Choosing a Solver¶
Table of Contents
A first example¶
This guide assumes you have read the Quickstart Guide or are already familiar with elsa.
A typical reconstruction pipeline in elsa looks like follows. We would have a volume descriptor for some given 2d or 3d volume defining the are to be reconstructed as well as a detector descriptor that describes the trajectory of our measurement positions. Finally we also have a sinogram that contains the actual measurement data.
VolumeDescriptor volumeDescriptor;
DataContainer sinogram;
PlanarDetectorDescriptor sinoDescriptor;
SiddonsMethod projector(volumeDescriptor, sinoDescriptor);
To compute a reconstruction we would construct an optimisation problem, typically
a weighted least squares problem WLSProblem which we would then solve using an iterative
optimisation method (e.g. Gradient Descent) to get the actual reconstructed image.
WLSProblem wlsProblem(projector, sinogram);
GradientDescent solver(problem);
auto reconstruction = solver.solve(20);
Since there are multiple options for optimisation methods available in elsa choosing the right solver for the task is quite important.
Solver Options¶
The following table should be regarded as an overview over what solvers exists in elsa and what their rough properties are. The stated convergence speeds should be taken with a grain of salt as they are evaluated on general problems (see the later sections) and can differ when specific solvers are applied to more specialized problems.
Solver |
Requirements on the problem |
Convergence |
|---|---|---|
Gradient Descent (GD) |
None |
Slow |
Nesterov’s Fast Gradient Method (FGM) |
None |
Medium |
Optimized Gradient Method (OGM) |
None |
Medium |
Separable Quadratic Surrogate Ordered Subsets (SQS OS) |
None |
Fast |
Conjugate Gradient Descent (CGLS) |
Problem must be convertible to a quadric problem |
Fast |
Proximal Gradient Descent (PGD) |
Requires a regularization term |
Medium |
Accelerated Proximal Gradient Descent (APGD) |
Requires a regularization term |
Medium |
Alternating Direction Method of Multipliers (ADMM) |
<WIP> |
<WIP> |
For a more detailed description on the internals of each solvers also see the API documentation. To learn more about how to use ordered subsets and specifically SQS OS read the Ordered Subsets Introduction.
Solver Convergence¶
This section will take a closer look at the convergence speed of the different solvers for a simple phantom reconstruction problem. The ADMM solver will be excluded here as it requires some special tweaking and cannot be compared to the other solvers as easily.
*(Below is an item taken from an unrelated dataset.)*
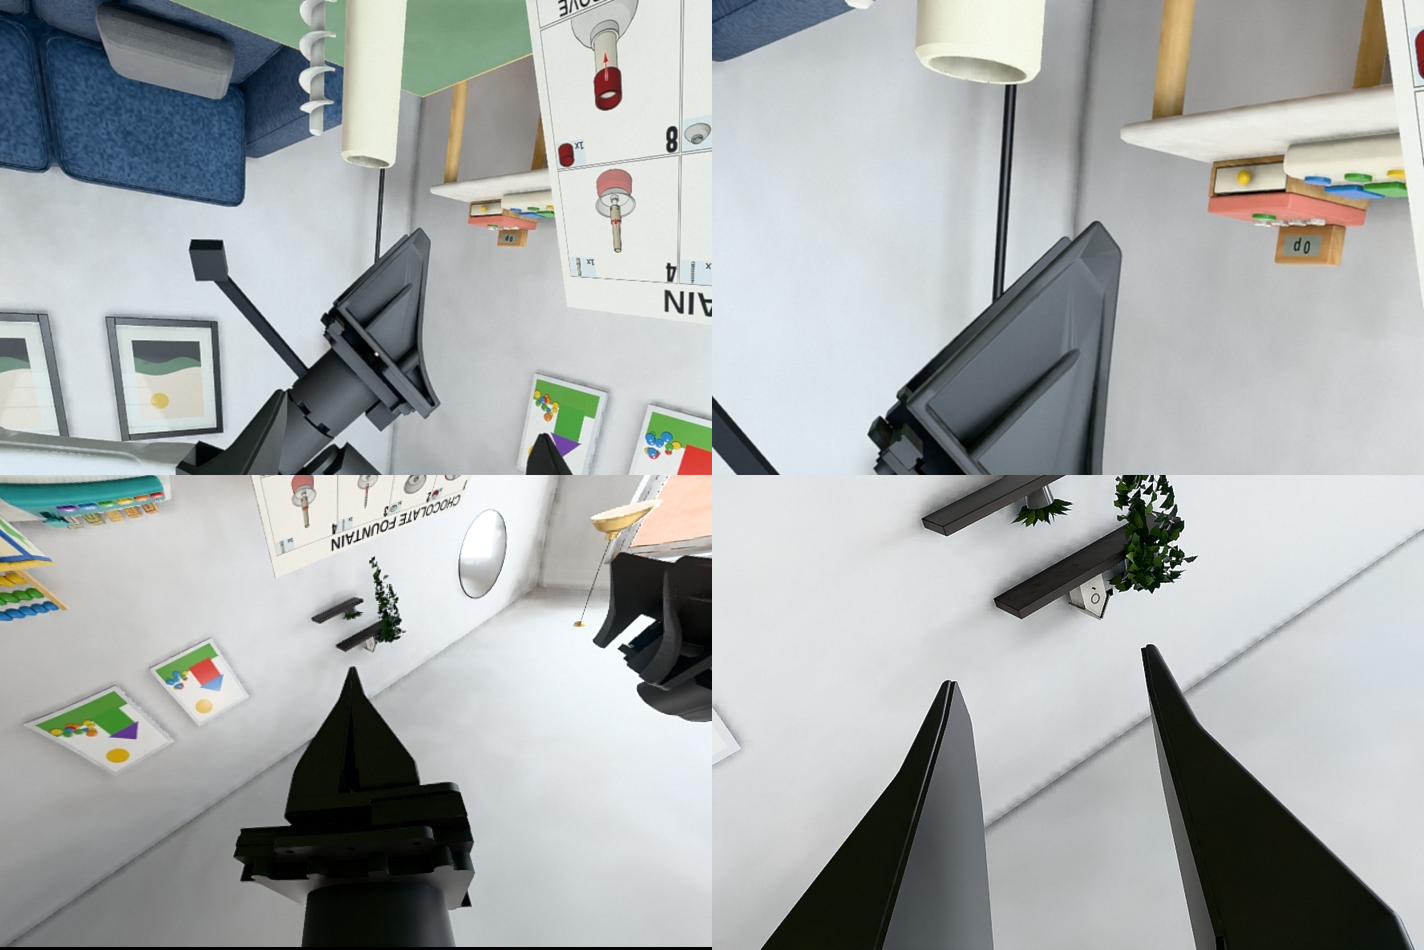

To compare the convergence speed of the elsa solvers we set up a simple 2D 128 x 128 phantom reconstruction problem. We run each solver for a number of iterations and plot the Mean Square Error of the reconstruction compared to the ground truth over the number of iteration. The code containing these experiments can be found here. The SQS solver is plotted both in its ordered subset mode and in normal mode where it is roughly equivalent to the Nesterov’s Fast Gradient Method.
As we can see the main winners of this experiment are Conjugate Gradient Descent (CG) and SQS in ordered subset mode (SQS OS). The only other solver coming somewhat close in terms of convergence speed by number of iterations is the Optimized Gradient Method (OGM). Since the computational complexity of the solvers differs quite a bit we also need to have a look at how fast they converge when measured in terms of run time.
Time complexity¶
To measure the actual time-based convergence speed of the different solvers we again run the same experiment using a sample 2D 128 x 128 phantom reconstruction. We run each solver for a number of iterations up to 50 and plot the Mean Square Error of the reconstruction over the actual execution time of the optimization process.
Note: the irregularities stem from running the timing experiment on a normal multi-threaded desktop pc
This experiment now paints a slightly different picture of the actual convergence speeds than the previous one. Again the SQS OS and CG have the fastest convergence speed but the main surprise comes when looking at the FGM and OGM solvers which have a very high convergence speed when measured in the number of required iterations. When only measuring the execution time both of those solver have a slow initial convergence speed but do catch up to the other medium speed solvers after some time. This is due to the fact that both of these solvers have a more expensive implementation than other first order methods (e.g. Gradient Descent) while having better convergence properties. OGM even is proven to reach the theoretical maximum convergence speed for first order solvers.
As a rule of thumb we can conclude that using either CG or SQS OS for general reconstruction problems in elsa will yield the best results. In case of more specialized problems using a solver that is specifically designed for such problems might be more desirable though.